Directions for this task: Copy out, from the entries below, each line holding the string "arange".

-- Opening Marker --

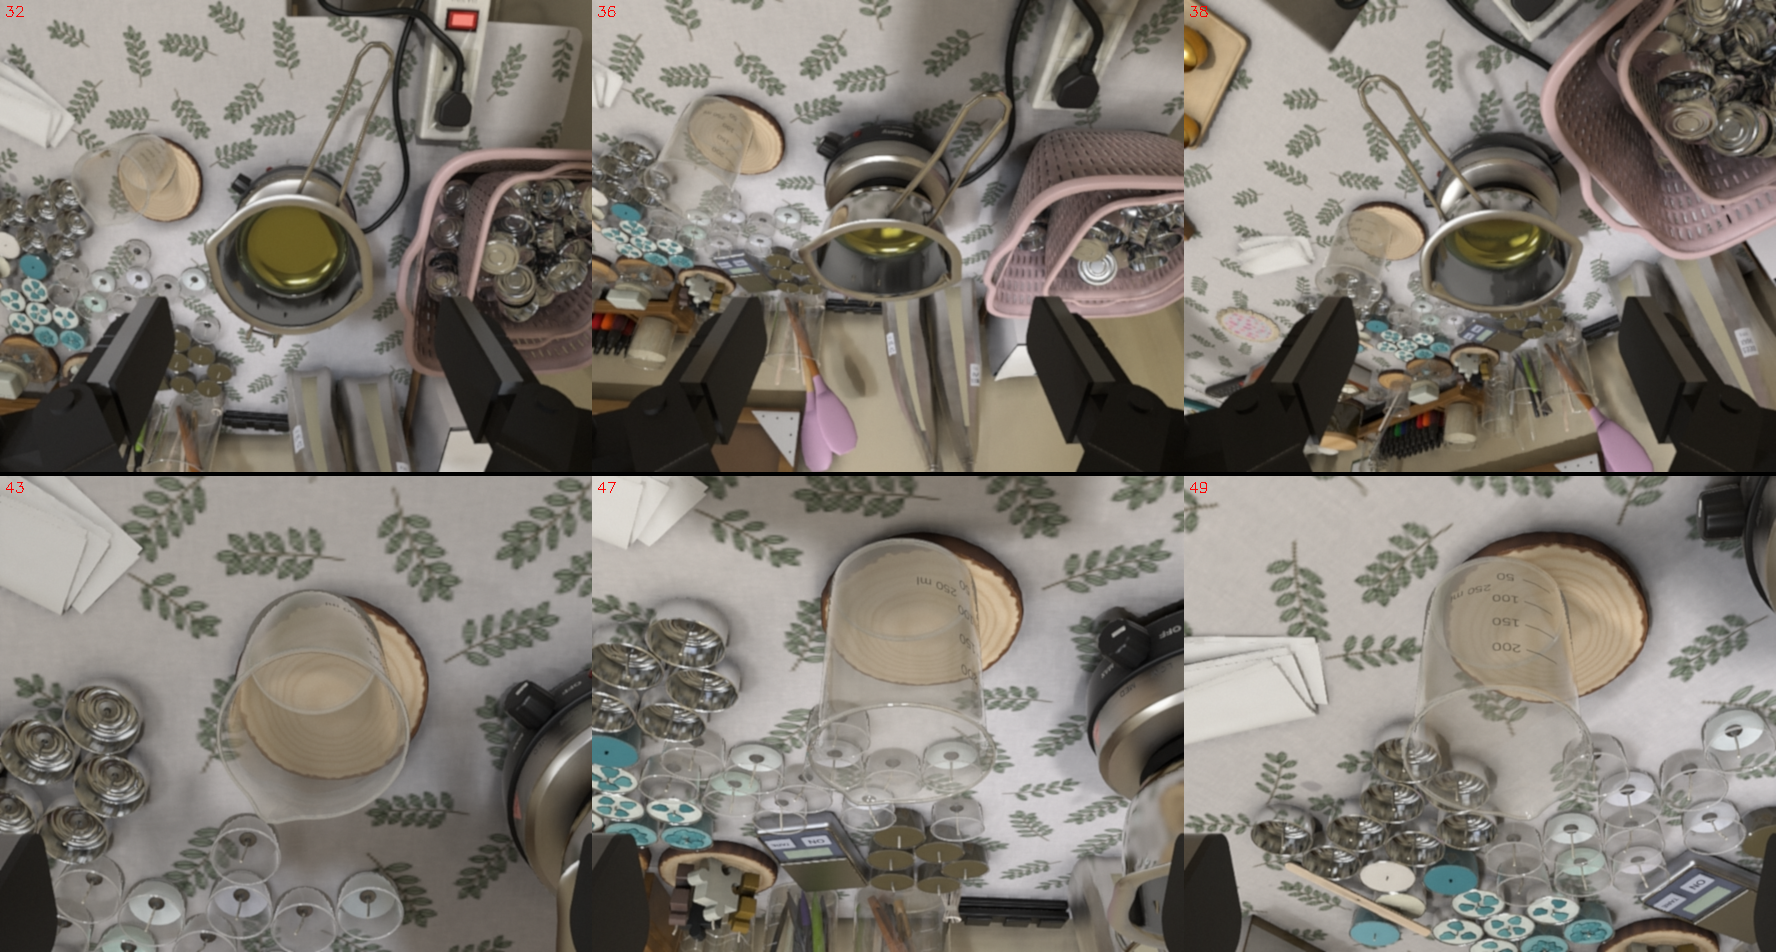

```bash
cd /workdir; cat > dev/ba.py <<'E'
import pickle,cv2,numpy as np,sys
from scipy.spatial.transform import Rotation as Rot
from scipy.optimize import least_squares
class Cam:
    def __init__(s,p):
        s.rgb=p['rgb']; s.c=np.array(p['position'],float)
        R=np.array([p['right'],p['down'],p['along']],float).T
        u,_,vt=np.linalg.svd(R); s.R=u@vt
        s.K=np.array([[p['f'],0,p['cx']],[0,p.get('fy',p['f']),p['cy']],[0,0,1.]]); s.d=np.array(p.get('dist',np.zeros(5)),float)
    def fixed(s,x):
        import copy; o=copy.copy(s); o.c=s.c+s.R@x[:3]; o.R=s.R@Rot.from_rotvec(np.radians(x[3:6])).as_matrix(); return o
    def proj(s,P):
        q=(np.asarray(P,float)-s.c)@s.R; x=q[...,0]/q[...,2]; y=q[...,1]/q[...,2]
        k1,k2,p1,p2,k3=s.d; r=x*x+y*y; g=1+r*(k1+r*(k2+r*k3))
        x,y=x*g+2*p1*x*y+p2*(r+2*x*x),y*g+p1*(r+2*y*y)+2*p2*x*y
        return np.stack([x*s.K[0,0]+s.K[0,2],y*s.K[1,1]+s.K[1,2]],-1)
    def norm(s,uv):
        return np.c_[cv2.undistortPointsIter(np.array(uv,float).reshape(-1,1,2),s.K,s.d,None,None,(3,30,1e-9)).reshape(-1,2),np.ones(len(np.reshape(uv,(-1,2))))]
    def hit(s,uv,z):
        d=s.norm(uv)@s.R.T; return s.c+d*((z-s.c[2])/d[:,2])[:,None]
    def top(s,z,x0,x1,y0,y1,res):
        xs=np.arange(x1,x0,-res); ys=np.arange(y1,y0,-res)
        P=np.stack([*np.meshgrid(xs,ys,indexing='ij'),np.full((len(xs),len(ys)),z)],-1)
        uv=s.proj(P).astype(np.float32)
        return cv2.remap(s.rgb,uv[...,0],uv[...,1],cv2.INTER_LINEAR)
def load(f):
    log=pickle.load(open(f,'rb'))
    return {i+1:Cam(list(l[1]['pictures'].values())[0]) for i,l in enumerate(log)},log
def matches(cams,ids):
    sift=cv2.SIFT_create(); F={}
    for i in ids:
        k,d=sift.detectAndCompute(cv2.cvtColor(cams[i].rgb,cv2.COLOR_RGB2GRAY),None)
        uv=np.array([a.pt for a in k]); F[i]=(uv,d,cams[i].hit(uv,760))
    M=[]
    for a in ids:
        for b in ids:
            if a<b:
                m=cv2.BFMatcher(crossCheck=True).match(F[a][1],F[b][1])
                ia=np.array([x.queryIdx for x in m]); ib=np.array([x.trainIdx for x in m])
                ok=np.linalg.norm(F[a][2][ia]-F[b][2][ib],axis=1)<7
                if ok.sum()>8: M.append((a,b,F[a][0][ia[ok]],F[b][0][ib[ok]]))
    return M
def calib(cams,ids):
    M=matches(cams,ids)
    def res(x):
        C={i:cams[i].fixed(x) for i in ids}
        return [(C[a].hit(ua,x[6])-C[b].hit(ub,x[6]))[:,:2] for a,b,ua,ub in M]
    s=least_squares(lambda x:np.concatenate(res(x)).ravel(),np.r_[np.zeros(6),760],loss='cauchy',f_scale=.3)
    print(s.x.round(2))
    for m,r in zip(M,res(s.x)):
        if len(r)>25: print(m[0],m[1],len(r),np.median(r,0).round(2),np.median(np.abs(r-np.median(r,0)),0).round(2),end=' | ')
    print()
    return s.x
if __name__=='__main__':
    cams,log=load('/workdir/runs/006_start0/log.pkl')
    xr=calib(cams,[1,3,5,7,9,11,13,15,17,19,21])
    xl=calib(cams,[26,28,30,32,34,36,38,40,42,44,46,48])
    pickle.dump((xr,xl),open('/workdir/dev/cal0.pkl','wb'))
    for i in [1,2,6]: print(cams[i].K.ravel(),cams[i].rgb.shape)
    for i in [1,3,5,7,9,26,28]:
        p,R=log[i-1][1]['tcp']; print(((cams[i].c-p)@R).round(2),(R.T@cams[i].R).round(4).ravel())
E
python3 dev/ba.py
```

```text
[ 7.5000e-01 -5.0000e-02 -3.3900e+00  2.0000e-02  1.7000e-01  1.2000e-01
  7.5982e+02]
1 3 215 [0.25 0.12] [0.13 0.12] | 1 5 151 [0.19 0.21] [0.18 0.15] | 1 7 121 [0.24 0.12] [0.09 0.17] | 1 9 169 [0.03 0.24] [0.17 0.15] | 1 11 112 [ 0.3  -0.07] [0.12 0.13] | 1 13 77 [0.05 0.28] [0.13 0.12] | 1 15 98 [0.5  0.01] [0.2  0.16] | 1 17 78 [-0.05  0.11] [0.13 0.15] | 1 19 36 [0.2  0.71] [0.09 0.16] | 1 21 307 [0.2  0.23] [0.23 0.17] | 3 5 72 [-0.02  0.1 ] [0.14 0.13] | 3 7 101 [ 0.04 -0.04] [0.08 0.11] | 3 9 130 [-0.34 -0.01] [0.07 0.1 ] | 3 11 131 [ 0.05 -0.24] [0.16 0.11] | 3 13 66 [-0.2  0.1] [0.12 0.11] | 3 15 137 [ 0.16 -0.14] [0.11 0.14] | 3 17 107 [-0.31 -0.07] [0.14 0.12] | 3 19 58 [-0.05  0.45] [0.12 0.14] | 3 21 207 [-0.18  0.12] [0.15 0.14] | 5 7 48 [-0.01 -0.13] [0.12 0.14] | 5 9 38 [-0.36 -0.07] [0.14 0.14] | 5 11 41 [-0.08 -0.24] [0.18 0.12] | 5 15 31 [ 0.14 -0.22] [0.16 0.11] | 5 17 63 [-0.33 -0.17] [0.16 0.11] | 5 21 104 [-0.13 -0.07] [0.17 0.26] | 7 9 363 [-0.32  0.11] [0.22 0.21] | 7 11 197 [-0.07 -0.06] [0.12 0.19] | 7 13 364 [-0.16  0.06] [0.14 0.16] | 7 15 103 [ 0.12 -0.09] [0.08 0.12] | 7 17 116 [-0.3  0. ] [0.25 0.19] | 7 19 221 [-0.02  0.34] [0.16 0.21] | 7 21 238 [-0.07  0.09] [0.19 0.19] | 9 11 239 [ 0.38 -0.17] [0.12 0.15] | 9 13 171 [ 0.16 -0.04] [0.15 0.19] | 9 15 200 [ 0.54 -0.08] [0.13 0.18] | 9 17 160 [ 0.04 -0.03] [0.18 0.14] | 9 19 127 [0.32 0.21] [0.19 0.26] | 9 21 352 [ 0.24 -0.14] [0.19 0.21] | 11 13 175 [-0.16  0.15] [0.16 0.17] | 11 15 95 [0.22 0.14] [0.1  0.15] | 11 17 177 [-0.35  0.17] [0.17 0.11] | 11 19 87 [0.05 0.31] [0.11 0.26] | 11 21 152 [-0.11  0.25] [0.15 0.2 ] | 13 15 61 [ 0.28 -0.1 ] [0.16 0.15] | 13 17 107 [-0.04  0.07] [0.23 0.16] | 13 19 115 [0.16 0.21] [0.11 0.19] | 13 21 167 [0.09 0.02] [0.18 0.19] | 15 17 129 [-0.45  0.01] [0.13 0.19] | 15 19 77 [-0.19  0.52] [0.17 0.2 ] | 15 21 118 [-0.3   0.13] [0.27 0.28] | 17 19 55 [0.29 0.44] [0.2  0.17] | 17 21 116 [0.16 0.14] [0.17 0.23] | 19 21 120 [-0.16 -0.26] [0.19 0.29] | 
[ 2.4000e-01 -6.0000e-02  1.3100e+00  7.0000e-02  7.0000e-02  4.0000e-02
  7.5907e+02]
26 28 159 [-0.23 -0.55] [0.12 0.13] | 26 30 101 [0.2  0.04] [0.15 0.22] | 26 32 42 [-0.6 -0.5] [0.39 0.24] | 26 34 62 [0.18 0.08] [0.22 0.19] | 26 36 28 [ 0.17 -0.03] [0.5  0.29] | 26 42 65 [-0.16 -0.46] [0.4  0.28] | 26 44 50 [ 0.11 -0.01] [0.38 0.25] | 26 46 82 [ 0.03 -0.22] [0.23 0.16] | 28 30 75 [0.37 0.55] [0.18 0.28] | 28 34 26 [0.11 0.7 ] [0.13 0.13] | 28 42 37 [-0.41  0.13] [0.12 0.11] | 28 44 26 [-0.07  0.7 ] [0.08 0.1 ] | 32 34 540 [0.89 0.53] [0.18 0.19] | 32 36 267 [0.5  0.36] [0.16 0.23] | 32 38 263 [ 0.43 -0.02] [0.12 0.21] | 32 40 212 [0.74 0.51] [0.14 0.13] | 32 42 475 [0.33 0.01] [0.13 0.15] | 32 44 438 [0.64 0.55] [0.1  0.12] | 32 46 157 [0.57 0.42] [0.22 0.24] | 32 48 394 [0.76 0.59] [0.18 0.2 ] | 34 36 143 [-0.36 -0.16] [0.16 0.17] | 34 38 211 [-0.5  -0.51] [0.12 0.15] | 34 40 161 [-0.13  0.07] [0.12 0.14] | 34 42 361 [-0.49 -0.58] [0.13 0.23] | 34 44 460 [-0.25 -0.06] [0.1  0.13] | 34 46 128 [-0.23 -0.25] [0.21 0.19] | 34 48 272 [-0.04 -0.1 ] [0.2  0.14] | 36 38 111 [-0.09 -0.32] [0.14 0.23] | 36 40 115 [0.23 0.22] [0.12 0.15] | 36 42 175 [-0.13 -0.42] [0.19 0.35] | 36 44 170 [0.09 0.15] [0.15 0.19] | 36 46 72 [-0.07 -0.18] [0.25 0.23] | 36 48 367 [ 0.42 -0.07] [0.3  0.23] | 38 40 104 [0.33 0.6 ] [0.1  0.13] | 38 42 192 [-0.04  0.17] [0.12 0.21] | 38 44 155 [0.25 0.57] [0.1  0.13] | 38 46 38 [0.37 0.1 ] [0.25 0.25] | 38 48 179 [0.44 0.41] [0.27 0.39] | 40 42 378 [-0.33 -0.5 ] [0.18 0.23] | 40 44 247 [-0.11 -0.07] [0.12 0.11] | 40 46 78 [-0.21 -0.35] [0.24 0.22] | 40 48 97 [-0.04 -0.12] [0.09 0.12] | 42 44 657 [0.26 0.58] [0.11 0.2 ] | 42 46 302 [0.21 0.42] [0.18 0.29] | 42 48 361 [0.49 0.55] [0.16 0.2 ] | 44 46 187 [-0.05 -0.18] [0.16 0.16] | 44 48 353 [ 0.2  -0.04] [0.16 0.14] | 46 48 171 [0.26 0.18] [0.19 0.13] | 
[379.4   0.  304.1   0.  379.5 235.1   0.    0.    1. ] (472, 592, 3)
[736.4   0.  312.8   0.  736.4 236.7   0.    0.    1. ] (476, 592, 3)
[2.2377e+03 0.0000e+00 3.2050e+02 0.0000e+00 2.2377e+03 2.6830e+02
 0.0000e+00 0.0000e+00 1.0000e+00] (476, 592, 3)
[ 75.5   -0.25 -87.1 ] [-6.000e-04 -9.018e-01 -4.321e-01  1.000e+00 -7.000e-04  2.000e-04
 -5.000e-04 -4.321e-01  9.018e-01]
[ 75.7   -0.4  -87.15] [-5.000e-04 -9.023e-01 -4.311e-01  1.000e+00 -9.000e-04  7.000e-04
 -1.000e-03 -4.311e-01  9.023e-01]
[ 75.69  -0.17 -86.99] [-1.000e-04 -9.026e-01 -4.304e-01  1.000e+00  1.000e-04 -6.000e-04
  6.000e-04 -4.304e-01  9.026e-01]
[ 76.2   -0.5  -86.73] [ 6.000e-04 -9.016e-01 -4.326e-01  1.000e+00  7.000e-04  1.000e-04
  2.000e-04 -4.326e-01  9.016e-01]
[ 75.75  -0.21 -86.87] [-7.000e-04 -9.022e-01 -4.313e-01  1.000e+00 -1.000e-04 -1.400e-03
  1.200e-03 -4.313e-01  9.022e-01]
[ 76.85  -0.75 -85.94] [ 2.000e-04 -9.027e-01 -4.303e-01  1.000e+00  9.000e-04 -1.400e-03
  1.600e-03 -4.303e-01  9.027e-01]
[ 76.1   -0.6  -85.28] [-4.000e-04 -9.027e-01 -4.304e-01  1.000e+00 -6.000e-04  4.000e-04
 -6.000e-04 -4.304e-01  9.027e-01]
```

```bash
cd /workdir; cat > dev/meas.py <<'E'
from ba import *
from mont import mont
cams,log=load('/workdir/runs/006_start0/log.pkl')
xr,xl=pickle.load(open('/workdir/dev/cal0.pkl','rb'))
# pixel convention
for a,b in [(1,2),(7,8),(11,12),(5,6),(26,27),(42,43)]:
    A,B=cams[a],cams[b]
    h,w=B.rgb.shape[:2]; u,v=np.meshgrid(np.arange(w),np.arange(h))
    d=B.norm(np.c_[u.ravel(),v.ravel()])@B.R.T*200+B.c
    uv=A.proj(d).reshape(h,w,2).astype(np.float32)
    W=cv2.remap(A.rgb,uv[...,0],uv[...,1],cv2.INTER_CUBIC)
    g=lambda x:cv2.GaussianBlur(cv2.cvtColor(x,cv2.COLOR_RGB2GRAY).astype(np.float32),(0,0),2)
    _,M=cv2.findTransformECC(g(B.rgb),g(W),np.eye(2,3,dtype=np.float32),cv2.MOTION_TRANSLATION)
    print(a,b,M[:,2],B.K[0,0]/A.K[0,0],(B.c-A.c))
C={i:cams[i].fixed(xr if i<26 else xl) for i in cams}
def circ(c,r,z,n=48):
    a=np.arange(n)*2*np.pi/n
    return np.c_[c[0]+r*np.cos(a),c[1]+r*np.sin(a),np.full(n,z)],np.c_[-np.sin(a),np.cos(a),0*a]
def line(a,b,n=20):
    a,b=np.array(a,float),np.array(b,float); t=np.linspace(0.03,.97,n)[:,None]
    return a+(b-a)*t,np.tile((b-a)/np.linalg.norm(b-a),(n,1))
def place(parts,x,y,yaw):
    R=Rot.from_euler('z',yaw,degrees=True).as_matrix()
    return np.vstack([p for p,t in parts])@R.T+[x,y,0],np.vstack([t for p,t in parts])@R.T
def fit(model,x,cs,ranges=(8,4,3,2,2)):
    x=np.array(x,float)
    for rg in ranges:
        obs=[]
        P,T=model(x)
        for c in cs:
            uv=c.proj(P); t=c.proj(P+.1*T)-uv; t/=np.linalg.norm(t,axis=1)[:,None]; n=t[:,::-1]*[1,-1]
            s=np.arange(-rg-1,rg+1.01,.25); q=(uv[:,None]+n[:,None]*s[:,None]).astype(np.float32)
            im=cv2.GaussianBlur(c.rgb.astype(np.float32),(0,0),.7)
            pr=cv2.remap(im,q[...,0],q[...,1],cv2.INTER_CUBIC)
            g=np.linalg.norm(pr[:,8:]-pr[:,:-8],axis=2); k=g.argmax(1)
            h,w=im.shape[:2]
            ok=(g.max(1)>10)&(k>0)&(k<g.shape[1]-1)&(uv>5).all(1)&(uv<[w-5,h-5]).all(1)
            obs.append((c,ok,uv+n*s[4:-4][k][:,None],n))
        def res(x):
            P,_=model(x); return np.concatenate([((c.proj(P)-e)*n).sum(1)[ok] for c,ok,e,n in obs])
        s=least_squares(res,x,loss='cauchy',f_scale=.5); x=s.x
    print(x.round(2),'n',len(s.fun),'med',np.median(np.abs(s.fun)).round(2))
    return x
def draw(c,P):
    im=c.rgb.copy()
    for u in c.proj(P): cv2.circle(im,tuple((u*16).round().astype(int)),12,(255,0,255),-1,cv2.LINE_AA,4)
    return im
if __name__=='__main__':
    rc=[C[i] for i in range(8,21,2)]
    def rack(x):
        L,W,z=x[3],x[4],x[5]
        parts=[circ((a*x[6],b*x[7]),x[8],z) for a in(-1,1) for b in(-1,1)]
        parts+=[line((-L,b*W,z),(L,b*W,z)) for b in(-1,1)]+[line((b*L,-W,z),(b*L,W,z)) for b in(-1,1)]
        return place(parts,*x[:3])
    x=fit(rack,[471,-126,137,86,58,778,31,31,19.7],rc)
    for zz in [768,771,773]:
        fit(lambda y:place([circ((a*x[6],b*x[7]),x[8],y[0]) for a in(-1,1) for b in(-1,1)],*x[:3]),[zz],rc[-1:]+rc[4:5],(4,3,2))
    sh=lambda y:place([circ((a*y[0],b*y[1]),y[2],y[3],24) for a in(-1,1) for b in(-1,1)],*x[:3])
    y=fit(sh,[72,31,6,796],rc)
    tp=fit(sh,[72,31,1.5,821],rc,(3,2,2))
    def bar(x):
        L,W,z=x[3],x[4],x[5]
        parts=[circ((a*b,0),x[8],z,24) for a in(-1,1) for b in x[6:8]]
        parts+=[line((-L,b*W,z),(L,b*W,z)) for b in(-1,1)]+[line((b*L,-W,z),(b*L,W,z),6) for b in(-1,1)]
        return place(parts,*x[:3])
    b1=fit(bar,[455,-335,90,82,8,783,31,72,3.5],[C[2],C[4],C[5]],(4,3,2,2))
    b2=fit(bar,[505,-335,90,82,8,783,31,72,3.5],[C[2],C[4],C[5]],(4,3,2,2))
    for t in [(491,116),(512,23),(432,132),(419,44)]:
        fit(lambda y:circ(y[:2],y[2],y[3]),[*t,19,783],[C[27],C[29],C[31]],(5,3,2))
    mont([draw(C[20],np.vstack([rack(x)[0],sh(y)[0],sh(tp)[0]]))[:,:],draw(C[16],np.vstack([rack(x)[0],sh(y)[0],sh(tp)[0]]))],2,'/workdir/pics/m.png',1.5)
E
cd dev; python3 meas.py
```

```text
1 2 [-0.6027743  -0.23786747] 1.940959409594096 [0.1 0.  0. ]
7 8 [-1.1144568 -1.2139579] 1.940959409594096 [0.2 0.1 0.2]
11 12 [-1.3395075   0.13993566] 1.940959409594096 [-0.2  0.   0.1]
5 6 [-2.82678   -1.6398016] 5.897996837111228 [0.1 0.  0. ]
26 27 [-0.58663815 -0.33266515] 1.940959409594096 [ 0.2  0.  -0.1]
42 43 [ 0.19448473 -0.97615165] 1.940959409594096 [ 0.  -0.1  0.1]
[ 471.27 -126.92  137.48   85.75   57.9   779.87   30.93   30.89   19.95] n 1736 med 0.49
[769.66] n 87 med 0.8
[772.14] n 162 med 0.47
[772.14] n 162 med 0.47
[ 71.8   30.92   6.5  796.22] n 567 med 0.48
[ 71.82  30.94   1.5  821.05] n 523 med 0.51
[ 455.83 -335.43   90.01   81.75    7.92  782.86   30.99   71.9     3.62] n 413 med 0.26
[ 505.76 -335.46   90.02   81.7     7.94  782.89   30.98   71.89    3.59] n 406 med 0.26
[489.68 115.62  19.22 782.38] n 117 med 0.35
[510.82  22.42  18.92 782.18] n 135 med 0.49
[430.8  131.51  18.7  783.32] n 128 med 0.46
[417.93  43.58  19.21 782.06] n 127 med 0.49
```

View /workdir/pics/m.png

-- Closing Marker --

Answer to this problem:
        xs=np.arange(x1,x0,-res); ys=np.arange(y1,y0,-res)
    h,w=B.rgb.shape[:2]; u,v=np.meshgrid(np.arange(w),np.arange(h))
    a=np.arange(n)*2*np.pi/n
            s=np.arange(-rg-1,rg+1.01,.25); q=(uv[:,None]+n[:,None]*s[:,None]).astype(np.float32)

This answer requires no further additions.